The communication that Vaadin's "thin client" in browser does with the
server side has couple of checks that it does to improve robustness and
security. One can simulate these with Gatling as well, by e.g.
https://github.com/mstahv/v-quiz/blob/master/src/test/scala/loadtest/WebSocketVaadinSimulation.scala#L84[reading the XSRF preventation key into a variable] and passing the value
https://github.com/mstahv/v-quiz/blob/master/src/test/scala/loadtest/WebSocketVaadinSimulation.scala#L95[in
each response]. However, these setting can be disabled during load
testing to make it easier to write and maintain your application. The
effect for the scalability, when disabling or configuring these, should
be negligible. Feel free to do these, but also remember to remove these
"hacks" when building your production war file. Consider e.g. using
separate maven profile and inject different parameters with it.
[[disabling-xsrf-presentation-key]]
Disabling XSRF presentation key
^^^^^^^^^^^^^^^^^^^^^^^^^^^^^^^
The XSRF preventation can be disabled with following servlet parameter
(or similar servlet 3 style parameter). NOTE, do not leave this for
public apps in production.
[source,xml]
....
disable-xsrf-protection
true
....
[[disabling-syncid-happens-with-similar-parameter]]
Disabling syncId happens with similar parameter
^^^^^^^^^^^^^^^^^^^^^^^^^^^^^^^^^^^^^^^^^^^^^^^
[source,xml]
....
syncIdCheck
false
....
If you want to do the above with Java Servlet 3.0 annotations, use the
following:
[source,java]
....
initParams = {
@WebInitParam(name = "disable-xsrf-protection", value = "true"),
@WebInitParam(name = "syncIdCheck", value = "false")}
....
[[using-debug-ids-in-communication]]
Using debug ids in communication
^^^^^^^^^^^^^^^^^^^^^^^^^^^^^^^^
If you want to minimize the effort needed for maintaining your
scalability tests, you probably want to do a small hack to the Vaadin
communication mechanism.

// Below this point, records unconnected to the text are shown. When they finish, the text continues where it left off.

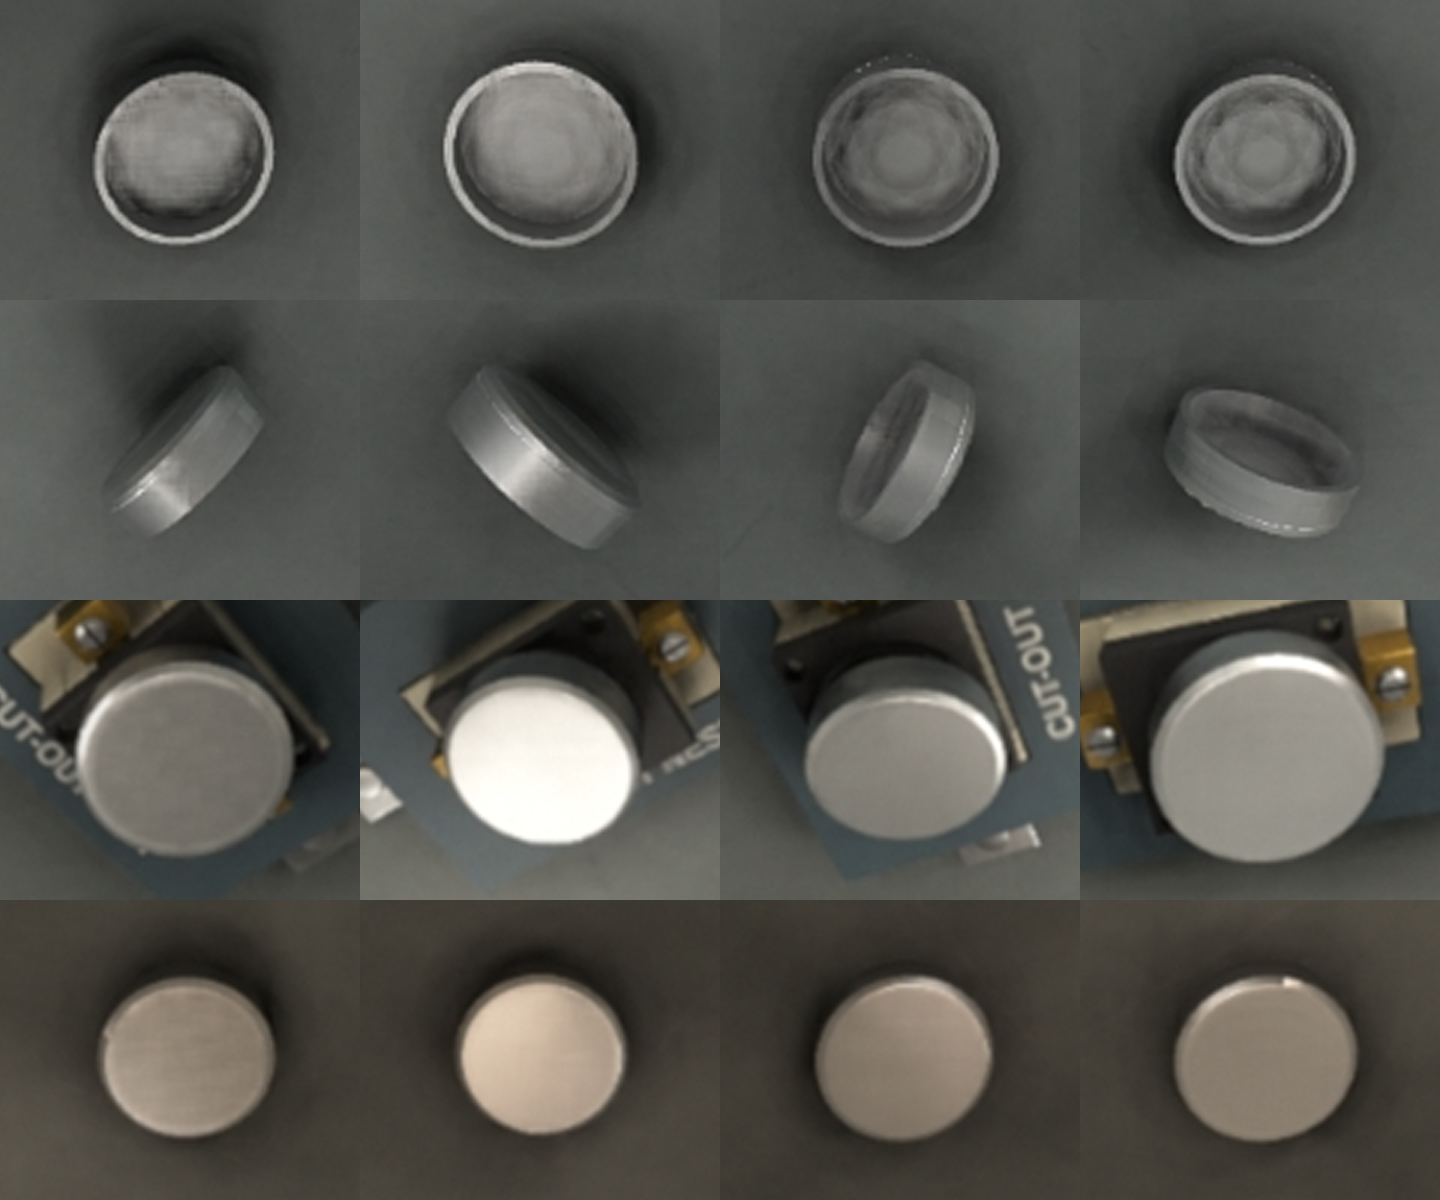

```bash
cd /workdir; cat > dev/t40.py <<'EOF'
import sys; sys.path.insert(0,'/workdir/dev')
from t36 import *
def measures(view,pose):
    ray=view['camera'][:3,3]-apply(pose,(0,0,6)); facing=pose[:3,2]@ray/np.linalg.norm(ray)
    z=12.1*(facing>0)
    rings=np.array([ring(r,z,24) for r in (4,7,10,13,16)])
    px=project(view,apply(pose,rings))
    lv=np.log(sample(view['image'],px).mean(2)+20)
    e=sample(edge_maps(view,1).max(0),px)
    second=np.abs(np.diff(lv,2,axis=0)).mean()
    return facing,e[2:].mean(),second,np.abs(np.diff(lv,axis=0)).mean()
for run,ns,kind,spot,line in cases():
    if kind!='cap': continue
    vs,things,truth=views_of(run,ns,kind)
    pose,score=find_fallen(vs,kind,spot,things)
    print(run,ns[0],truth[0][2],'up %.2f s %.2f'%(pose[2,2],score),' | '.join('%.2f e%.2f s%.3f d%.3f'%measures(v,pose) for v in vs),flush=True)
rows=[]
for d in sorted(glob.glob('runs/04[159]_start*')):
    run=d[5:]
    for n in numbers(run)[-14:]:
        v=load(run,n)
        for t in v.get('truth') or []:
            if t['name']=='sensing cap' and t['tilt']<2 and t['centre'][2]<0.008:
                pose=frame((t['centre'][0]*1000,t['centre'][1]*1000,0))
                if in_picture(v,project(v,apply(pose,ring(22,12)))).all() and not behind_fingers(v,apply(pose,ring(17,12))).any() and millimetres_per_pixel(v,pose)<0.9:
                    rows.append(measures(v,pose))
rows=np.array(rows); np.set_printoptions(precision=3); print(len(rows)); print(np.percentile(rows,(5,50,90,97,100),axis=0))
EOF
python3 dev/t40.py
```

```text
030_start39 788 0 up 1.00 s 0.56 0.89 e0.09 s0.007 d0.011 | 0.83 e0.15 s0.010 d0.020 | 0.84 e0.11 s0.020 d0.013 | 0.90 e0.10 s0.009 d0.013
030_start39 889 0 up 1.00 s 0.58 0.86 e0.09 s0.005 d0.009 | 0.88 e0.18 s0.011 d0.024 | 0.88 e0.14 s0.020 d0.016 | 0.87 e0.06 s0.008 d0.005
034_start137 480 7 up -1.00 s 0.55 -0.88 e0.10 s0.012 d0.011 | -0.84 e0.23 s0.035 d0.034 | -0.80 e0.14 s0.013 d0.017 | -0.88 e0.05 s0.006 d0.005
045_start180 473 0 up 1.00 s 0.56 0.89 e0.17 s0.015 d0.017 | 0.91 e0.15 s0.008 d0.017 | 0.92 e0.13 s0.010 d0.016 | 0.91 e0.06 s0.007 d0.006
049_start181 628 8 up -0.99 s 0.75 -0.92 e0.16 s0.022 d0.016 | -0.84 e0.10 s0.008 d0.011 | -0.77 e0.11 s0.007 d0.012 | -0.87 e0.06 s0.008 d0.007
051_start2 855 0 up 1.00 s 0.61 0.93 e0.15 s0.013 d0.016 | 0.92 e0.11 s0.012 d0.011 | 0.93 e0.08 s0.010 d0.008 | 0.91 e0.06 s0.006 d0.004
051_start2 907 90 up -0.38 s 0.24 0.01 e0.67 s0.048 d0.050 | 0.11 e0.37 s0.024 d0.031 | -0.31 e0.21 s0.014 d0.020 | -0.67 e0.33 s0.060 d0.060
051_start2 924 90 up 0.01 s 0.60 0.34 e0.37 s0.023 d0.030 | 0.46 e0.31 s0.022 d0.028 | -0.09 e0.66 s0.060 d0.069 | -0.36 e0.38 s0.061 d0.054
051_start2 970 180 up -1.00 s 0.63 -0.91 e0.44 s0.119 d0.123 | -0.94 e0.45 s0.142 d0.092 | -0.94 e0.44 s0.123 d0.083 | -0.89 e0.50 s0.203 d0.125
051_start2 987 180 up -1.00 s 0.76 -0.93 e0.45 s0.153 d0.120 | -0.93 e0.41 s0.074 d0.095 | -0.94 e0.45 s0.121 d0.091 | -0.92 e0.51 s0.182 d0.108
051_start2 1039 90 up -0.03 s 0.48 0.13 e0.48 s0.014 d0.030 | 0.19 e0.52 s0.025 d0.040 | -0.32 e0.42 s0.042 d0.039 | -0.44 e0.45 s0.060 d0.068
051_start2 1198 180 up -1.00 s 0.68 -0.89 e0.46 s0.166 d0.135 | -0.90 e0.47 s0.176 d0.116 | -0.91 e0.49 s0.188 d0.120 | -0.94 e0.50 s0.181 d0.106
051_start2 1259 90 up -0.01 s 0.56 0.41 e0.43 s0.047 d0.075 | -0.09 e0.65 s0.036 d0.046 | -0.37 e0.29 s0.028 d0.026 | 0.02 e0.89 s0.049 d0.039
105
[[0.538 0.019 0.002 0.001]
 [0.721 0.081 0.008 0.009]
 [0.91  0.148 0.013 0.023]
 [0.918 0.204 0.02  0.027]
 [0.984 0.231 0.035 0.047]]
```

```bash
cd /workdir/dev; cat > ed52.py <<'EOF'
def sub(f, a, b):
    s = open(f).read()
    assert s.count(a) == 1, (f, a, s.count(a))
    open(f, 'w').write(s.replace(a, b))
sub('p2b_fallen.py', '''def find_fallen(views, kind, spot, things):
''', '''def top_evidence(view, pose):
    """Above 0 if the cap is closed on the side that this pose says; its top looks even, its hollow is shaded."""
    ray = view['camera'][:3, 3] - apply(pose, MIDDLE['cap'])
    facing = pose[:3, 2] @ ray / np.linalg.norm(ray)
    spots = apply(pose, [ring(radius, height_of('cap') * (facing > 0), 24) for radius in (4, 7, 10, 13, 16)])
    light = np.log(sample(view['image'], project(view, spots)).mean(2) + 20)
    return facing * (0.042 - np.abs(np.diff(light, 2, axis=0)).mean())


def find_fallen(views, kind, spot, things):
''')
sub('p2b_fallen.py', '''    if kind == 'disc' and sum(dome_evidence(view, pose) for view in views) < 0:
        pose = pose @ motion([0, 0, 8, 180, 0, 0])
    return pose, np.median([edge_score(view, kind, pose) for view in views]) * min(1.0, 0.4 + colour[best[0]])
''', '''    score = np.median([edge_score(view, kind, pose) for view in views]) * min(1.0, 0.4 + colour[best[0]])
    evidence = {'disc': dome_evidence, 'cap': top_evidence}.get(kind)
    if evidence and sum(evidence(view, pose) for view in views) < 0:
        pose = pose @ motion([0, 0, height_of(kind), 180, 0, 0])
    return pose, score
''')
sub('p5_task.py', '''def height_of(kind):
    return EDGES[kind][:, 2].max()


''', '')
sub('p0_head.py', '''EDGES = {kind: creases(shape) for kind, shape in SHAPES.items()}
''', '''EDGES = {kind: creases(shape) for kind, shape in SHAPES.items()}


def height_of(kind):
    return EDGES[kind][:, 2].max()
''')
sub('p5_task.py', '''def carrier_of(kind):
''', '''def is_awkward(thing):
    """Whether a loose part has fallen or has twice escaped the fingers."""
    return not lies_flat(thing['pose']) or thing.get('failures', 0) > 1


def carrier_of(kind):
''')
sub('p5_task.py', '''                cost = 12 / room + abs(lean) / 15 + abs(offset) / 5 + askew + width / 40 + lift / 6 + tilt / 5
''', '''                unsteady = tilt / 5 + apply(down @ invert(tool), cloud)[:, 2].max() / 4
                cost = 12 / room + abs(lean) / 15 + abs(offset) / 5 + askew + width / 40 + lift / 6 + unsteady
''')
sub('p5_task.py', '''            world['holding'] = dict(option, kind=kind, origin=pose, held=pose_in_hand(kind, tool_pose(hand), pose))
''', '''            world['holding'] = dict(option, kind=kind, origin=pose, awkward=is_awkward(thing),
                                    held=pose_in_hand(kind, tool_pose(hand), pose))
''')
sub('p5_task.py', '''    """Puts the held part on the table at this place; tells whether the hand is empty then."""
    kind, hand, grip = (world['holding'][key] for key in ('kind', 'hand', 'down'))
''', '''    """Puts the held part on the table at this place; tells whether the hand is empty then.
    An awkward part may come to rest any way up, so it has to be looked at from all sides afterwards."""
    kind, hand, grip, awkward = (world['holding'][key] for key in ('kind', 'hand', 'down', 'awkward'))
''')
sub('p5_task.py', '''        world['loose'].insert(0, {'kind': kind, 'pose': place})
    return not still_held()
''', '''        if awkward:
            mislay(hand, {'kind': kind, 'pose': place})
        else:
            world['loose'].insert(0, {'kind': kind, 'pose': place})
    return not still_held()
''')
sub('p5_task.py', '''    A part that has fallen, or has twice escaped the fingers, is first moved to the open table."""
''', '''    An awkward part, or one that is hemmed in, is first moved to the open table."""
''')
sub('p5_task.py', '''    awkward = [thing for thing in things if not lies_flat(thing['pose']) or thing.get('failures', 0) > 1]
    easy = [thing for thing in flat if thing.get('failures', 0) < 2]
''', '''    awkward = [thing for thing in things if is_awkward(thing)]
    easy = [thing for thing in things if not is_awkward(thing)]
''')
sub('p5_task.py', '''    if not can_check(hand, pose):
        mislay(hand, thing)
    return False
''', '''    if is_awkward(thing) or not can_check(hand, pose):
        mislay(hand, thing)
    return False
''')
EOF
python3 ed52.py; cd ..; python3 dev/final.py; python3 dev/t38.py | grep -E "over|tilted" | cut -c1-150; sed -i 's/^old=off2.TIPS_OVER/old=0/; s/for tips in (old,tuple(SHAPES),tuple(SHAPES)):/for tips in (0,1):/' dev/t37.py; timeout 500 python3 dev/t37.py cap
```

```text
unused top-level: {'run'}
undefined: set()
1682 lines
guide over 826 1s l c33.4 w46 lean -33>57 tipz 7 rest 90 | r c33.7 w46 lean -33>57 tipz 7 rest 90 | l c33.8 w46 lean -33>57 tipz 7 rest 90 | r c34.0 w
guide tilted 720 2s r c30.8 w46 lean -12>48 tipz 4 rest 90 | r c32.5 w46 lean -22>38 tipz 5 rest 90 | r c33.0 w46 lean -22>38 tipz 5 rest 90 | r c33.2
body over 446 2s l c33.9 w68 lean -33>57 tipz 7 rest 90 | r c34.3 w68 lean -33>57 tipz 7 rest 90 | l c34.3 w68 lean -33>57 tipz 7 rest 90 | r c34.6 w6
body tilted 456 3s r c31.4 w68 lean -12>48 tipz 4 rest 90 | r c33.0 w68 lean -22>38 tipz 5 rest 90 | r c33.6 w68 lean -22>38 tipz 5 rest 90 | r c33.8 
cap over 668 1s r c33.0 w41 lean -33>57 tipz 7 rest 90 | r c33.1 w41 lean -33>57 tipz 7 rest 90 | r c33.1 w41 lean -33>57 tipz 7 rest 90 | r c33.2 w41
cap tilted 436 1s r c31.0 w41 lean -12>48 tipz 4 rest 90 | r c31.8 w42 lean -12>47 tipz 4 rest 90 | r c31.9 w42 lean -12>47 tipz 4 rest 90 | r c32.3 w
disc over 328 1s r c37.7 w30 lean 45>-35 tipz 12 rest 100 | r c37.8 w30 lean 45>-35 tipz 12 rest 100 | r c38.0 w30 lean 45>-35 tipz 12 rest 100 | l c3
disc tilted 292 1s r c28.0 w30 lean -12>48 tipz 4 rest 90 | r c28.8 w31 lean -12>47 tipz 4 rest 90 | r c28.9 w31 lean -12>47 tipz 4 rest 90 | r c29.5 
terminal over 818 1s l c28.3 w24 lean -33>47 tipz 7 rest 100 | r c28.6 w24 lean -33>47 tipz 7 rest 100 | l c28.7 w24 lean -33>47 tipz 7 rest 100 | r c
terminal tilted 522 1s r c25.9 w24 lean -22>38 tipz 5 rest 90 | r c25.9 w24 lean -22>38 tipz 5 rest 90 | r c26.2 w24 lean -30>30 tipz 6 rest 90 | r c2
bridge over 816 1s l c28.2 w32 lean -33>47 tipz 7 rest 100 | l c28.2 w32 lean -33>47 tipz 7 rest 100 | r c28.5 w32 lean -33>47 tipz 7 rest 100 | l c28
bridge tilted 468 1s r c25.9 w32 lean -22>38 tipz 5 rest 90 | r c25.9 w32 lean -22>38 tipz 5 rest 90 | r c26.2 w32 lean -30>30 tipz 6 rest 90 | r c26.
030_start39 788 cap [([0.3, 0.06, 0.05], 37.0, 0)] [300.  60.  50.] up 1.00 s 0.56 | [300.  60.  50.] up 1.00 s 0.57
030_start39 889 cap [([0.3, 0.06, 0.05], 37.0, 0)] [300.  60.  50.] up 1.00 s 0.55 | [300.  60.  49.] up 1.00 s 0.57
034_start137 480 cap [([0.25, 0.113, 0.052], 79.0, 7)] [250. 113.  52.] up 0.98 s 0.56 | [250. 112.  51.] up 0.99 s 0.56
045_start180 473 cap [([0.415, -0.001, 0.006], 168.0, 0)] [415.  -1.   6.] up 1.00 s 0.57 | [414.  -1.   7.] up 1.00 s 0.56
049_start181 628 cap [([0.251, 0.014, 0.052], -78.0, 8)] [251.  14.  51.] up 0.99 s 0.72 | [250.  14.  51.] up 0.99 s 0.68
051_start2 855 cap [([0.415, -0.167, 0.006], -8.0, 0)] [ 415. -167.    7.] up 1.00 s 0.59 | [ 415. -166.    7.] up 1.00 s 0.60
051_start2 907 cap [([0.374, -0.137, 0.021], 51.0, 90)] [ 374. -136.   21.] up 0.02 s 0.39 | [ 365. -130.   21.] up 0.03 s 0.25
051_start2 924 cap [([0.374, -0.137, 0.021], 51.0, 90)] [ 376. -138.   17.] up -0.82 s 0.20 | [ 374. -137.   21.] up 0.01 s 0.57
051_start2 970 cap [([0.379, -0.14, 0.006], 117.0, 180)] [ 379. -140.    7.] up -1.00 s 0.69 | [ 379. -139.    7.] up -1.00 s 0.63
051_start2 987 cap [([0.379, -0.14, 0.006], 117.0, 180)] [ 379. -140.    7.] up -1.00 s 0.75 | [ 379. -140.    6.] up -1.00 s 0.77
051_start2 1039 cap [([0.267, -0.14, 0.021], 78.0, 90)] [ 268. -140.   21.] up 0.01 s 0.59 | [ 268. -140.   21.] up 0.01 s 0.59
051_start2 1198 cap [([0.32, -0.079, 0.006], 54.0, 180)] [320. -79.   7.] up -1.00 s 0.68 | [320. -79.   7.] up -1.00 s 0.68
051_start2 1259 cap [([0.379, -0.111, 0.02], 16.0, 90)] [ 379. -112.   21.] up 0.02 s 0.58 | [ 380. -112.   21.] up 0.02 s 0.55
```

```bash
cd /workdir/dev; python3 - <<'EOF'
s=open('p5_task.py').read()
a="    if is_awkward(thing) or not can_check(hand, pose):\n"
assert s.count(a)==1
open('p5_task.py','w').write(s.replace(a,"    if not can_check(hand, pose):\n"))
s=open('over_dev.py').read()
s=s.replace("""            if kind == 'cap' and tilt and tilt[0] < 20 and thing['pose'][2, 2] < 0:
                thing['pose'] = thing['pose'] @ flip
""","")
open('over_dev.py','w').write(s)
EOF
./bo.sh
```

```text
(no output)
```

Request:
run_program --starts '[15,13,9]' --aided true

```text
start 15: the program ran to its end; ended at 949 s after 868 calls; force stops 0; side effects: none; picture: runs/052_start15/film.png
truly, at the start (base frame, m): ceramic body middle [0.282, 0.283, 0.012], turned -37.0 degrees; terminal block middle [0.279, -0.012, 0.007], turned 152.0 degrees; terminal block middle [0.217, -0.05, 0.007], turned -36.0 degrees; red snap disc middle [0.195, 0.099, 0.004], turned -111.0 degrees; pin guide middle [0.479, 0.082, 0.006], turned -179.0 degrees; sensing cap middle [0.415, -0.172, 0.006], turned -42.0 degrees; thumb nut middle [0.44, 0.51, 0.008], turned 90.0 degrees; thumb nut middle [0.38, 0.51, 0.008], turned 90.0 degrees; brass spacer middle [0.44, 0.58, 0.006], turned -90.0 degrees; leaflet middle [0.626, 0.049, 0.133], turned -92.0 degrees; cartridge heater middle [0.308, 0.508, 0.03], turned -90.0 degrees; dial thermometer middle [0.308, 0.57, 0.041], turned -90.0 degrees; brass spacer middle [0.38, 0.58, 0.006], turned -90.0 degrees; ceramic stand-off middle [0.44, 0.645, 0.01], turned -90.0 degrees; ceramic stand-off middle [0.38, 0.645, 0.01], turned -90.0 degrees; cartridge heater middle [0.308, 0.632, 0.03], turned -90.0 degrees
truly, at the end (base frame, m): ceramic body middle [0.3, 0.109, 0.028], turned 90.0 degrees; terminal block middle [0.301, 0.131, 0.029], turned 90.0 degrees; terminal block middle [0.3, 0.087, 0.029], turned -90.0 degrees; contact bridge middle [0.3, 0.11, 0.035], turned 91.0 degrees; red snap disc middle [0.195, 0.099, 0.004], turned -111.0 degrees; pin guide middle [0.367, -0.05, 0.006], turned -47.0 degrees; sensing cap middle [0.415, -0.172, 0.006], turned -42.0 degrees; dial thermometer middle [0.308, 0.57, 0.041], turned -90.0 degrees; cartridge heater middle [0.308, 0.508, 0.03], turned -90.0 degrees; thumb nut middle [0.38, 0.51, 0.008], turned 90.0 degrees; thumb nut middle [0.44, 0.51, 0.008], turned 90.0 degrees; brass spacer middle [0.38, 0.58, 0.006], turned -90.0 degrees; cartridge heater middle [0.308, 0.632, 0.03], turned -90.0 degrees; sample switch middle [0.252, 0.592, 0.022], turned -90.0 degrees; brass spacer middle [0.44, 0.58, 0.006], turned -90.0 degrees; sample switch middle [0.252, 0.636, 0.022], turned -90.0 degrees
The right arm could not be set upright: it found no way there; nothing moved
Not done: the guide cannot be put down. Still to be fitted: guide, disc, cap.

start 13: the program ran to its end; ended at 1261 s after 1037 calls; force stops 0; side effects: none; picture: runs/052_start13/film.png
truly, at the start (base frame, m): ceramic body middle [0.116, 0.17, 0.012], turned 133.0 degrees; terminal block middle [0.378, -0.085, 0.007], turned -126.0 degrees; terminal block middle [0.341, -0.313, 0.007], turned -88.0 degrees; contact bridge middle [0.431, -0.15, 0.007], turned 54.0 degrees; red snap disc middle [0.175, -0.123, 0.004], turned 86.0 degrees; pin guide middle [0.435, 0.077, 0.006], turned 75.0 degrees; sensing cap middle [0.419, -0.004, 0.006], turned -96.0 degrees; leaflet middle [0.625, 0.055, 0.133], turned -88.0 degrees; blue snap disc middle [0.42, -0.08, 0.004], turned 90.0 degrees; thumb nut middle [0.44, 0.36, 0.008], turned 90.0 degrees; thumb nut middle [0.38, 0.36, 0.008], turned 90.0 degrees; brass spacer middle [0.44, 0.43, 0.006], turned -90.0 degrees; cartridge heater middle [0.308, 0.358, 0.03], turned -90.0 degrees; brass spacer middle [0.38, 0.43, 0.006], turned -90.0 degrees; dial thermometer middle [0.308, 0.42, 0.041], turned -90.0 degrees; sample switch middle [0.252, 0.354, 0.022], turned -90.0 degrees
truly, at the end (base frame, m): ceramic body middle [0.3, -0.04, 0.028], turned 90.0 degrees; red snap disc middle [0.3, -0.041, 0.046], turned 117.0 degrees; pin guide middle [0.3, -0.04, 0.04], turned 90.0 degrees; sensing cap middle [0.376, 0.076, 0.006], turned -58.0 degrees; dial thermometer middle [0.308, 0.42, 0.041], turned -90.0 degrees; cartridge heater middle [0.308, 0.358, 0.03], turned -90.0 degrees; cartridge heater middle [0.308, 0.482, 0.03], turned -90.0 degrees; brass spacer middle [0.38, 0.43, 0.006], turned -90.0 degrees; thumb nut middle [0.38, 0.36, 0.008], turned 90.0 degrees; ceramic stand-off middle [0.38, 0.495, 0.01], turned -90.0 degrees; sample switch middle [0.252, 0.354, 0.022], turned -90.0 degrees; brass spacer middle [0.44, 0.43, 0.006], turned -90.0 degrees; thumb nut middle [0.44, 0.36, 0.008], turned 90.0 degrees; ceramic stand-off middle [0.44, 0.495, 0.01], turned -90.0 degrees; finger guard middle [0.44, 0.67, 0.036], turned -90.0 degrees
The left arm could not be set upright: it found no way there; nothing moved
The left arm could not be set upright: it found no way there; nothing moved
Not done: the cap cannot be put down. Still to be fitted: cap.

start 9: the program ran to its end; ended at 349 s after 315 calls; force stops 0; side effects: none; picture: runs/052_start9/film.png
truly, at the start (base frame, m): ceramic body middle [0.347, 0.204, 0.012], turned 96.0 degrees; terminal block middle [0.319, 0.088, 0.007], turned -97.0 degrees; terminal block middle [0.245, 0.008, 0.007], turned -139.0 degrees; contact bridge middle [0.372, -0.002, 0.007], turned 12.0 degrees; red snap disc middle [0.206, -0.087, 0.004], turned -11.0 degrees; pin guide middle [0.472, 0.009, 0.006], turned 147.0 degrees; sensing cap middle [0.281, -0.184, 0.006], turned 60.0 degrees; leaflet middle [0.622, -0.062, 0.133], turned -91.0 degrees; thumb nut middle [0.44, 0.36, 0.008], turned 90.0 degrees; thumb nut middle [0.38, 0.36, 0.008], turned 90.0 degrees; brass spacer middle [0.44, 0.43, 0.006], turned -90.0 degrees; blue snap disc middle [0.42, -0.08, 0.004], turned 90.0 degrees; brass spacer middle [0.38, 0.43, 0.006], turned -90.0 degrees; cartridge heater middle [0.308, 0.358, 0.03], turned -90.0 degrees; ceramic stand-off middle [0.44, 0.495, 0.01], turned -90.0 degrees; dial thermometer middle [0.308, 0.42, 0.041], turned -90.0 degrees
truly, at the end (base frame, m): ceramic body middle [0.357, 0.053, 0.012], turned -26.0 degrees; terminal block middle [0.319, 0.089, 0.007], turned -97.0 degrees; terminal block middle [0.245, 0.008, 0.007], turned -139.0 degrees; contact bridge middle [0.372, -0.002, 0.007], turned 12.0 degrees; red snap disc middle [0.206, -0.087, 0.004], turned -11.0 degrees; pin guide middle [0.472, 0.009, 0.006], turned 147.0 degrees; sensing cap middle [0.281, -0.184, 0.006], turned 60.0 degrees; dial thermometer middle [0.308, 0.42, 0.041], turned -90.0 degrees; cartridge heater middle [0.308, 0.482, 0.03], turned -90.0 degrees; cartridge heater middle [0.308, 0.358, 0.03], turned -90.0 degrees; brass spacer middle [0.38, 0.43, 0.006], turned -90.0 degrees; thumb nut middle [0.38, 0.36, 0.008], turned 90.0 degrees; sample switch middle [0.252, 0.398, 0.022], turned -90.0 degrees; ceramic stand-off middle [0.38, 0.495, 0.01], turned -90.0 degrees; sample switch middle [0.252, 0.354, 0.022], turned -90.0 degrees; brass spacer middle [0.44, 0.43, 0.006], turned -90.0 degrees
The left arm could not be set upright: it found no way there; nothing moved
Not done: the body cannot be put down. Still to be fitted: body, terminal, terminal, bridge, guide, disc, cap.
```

Normally Vaadin uses a incrementing session
wide identifier to connect components to their "client side
counterparts". Thus, if you add a one single component to your login
screen, the whole load test simulation might be broken.
You can set "id" for each component, but in recent Vaadin versions this
id is no more used in the communication, but only assigned to
client dom. This can still be enforced with a specially crafted
extension to VaadinServlet. An implementation for the "competing tool" JMeter can be
found at <>. This implementation works for Gatling users
as well. Note that, it is suggested to do this only for load testing, and NOT
for the production.
[[ignoring-obsolete-static-file-requests]]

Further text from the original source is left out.